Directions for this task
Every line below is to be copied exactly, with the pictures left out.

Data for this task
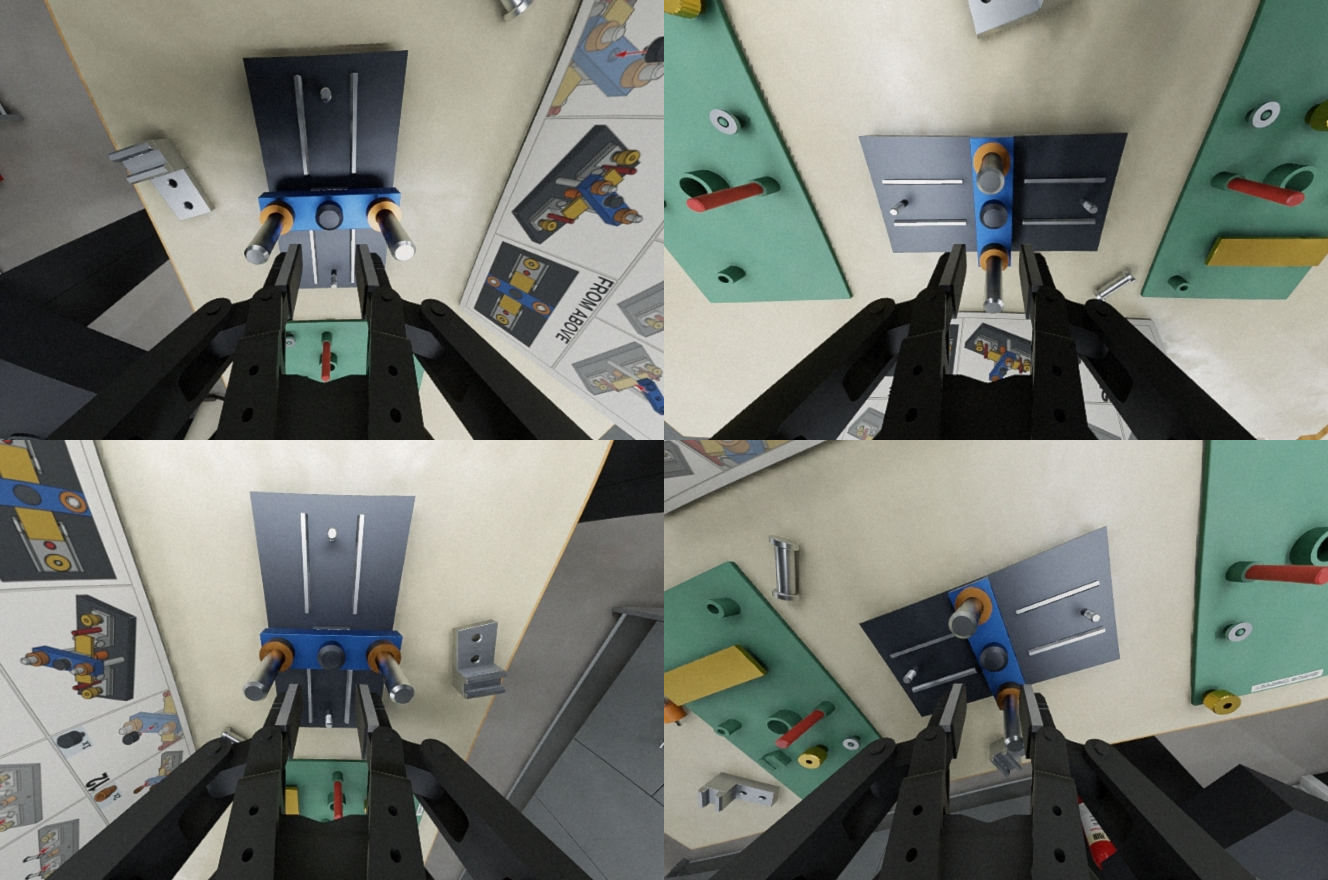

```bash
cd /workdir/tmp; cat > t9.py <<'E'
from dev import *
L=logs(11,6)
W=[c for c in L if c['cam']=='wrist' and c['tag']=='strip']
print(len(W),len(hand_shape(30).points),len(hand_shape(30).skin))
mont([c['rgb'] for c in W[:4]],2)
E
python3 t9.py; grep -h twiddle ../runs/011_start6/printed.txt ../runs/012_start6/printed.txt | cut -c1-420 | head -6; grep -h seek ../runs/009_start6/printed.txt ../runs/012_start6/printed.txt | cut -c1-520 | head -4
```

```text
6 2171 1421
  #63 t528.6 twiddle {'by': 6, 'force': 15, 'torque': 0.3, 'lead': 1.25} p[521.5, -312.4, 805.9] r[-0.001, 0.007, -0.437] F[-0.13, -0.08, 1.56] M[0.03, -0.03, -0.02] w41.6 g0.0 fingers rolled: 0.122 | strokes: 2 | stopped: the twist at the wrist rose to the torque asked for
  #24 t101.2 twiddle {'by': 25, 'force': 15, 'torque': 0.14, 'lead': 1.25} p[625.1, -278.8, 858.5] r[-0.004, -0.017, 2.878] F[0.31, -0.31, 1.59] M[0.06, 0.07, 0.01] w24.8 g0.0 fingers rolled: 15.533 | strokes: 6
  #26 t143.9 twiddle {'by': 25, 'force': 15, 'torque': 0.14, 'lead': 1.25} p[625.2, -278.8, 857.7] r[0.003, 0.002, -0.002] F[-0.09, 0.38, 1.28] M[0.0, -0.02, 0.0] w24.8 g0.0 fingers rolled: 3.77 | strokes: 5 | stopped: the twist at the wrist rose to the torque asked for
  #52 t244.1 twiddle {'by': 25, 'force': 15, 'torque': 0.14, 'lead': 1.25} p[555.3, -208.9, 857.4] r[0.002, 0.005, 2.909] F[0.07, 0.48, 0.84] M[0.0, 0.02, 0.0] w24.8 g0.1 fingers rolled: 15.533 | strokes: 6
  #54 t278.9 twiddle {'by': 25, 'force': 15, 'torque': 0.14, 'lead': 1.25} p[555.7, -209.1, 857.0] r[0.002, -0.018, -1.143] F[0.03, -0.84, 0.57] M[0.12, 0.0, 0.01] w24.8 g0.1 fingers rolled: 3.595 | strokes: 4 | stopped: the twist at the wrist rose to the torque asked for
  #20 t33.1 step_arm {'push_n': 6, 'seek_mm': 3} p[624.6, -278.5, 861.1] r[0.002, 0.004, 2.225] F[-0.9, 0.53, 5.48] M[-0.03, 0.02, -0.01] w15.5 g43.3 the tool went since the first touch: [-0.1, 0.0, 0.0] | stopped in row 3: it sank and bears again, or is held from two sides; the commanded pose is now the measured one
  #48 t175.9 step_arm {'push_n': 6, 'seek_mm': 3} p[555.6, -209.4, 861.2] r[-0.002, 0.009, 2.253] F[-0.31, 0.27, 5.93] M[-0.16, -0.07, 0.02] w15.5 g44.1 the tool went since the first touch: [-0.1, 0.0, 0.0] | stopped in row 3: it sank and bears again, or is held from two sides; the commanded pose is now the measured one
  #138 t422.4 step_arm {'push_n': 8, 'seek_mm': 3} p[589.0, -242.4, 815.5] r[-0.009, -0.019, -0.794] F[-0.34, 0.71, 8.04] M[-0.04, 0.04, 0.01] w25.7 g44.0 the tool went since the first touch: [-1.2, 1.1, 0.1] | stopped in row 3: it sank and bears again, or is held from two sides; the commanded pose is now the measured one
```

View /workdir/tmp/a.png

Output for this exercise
```bash
cd /workdir/tmp; cat > t9.py <<'E'
from dev import *
L=logs(11,6)
W=[c for c in L if c['cam']=='wrist' and c['tag']=='strip']
print(len(W),len(hand_shape(30).points),len(hand_shape(30).skin))
mont([c['rgb'] for c in W[:4]],2)
E
python3 t9.py; grep -h twiddle ../runs/011_start6/printed.txt ../runs/012_start6/printed.txt | cut -c1-420 | head -6; grep -h seek ../runs/009_start6/printed.txt ../runs/012_start6/printed.txt | cut -c1-520 | head -4
```

```text
6 2171 1421
  #63 t528.6 twiddle {'by': 6, 'force': 15, 'torque': 0.3, 'lead': 1.25} p[521.5, -312.4, 805.9] r[-0.001, 0.007, -0.437] F[-0.13, -0.08, 1.56] M[0.03, -0.03, -0.02] w41.6 g0.0 fingers rolled: 0.122 | strokes: 2 | stopped: the twist at the wrist rose to the torque asked for
  #24 t101.2 twiddle {'by': 25, 'force': 15, 'torque': 0.14, 'lead': 1.25} p[625.1, -278.8, 858.5] r[-0.004, -0.017, 2.878] F[0.31, -0.31, 1.59] M[0.06, 0.07, 0.01] w24.8 g0.0 fingers rolled: 15.533 | strokes: 6
  #26 t143.9 twiddle {'by': 25, 'force': 15, 'torque': 0.14, 'lead': 1.25} p[625.2, -278.8, 857.7] r[0.003, 0.002, -0.002] F[-0.09, 0.38, 1.28] M[0.0, -0.02, 0.0] w24.8 g0.0 fingers rolled: 3.77 | strokes: 5 | stopped: the twist at the wrist rose to the torque asked for
  #52 t244.1 twiddle {'by': 25, 'force': 15, 'torque': 0.14, 'lead': 1.25} p[555.3, -208.9, 857.4] r[0.002, 0.005, 2.909] F[0.07, 0.48, 0.84] M[0.0, 0.02, 0.0] w24.8 g0.1 fingers rolled: 15.533 | strokes: 6
  #54 t278.9 twiddle {'by': 25, 'force': 15, 'torque': 0.14, 'lead': 1.25} p[555.7, -209.1, 857.0] r[0.002, -0.018, -1.143] F[0.03, -0.84, 0.57] M[0.12, 0.0, 0.01] w24.8 g0.1 fingers rolled: 3.595 | strokes: 4 | stopped: the twist at the wrist rose to the torque asked for
  #20 t33.1 step_arm {'push_n': 6, 'seek_mm': 3} p[624.6, -278.5, 861.1] r[0.002, 0.004, 2.225] F[-0.9, 0.53, 5.48] M[-0.03, 0.02, -0.01] w15.5 g43.3 the tool went since the first touch: [-0.1, 0.0, 0.0] | stopped in row 3: it sank and bears again, or is held from two sides; the commanded pose is now the measured one
  #48 t175.9 step_arm {'push_n': 6, 'seek_mm': 3} p[555.6, -209.4, 861.2] r[-0.002, 0.009, 2.253] F[-0.31, 0.27, 5.93] M[-0.16, -0.07, 0.02] w15.5 g44.1 the tool went since the first touch: [-0.1, 0.0, 0.0] | stopped in row 3: it sank and bears again, or is held from two sides; the commanded pose is now the measured one
  #138 t422.4 step_arm {'push_n': 8, 'seek_mm': 3} p[589.0, -242.4, 815.5] r[-0.009, -0.019, -0.794] F[-0.34, 0.71, 8.04] M[-0.04, 0.04, 0.01] w25.7 g44.0 the tool went since the first touch: [-1.2, 1.1, 0.1] | stopped in row 3: it sank and bears again, or is held from two sides; the commanded pose is now the measured one
```

View /workdir/tmp/a.png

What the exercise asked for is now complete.